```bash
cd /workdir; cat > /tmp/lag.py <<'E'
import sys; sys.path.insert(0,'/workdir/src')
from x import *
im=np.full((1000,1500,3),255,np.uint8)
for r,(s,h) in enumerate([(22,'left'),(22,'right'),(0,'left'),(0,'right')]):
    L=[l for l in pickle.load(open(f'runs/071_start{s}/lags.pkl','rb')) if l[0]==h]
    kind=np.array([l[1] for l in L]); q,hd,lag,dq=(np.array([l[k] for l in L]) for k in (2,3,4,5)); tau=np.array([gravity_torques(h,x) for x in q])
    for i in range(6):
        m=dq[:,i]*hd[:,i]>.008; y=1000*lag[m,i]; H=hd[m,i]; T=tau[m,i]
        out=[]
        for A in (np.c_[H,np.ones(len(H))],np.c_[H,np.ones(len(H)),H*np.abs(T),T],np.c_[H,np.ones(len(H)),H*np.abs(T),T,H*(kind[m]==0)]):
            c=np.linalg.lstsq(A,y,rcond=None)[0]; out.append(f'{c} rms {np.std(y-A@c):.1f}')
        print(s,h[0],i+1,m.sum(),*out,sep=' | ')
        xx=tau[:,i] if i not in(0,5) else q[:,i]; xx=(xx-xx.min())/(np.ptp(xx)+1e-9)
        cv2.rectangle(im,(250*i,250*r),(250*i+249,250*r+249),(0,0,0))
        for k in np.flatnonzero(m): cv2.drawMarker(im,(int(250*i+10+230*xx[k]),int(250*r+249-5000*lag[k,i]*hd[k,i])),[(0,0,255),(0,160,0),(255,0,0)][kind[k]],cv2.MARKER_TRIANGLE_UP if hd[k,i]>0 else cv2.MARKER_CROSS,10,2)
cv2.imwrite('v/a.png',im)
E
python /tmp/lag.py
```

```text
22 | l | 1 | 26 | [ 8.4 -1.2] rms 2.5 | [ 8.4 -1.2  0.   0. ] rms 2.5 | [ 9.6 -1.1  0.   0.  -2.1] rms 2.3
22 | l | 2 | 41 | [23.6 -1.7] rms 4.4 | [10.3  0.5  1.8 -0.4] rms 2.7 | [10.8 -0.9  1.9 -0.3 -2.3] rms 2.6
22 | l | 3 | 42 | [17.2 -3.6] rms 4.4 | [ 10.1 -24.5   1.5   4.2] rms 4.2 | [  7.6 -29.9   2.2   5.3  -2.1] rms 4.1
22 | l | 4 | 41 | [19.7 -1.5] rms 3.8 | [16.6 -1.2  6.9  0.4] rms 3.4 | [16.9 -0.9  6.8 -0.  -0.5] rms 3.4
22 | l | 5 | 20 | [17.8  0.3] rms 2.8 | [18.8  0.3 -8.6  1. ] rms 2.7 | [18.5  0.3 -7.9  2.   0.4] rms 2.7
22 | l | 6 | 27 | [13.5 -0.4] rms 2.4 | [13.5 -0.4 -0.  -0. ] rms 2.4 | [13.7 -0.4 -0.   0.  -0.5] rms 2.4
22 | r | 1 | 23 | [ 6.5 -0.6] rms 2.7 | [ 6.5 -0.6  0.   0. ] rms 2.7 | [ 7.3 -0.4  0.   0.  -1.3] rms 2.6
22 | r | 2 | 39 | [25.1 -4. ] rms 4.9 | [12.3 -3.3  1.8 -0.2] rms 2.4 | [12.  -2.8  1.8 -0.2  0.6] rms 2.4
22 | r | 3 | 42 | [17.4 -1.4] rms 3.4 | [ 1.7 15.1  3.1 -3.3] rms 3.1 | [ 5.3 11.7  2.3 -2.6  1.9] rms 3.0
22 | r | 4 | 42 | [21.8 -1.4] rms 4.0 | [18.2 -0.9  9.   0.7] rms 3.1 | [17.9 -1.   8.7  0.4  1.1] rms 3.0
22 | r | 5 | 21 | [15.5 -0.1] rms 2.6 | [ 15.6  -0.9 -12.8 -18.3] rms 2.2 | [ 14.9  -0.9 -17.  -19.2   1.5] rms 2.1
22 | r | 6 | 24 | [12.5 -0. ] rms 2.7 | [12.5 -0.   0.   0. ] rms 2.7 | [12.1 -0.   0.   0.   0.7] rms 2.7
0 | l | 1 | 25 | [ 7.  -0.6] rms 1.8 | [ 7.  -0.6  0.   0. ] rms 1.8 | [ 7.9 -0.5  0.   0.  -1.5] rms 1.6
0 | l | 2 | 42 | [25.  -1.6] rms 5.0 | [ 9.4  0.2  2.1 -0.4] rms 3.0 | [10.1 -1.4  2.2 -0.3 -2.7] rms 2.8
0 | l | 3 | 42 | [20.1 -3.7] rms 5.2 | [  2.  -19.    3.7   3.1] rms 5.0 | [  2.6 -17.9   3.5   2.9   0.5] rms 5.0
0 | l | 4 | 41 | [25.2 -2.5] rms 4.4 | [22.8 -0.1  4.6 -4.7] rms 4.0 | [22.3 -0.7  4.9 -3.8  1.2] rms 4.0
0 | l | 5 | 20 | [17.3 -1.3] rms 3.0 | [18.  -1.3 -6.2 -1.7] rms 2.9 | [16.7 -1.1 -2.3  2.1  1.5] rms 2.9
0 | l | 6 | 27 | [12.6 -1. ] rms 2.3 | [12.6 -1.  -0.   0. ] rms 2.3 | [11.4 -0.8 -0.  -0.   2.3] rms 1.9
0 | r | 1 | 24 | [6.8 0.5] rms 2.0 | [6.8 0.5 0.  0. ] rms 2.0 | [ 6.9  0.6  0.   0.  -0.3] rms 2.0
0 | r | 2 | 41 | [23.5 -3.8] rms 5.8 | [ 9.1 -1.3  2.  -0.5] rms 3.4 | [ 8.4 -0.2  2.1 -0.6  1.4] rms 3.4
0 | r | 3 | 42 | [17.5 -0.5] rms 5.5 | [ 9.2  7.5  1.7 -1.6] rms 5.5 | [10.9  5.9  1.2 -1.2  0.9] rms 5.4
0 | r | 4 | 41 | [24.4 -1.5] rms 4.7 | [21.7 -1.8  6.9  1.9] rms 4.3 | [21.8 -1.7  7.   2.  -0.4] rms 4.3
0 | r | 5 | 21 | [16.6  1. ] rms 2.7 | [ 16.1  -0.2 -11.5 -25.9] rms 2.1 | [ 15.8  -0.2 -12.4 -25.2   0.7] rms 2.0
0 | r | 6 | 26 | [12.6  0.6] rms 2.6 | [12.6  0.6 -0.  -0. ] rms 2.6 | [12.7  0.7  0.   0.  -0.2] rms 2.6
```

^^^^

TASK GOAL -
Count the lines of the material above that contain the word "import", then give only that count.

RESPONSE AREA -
2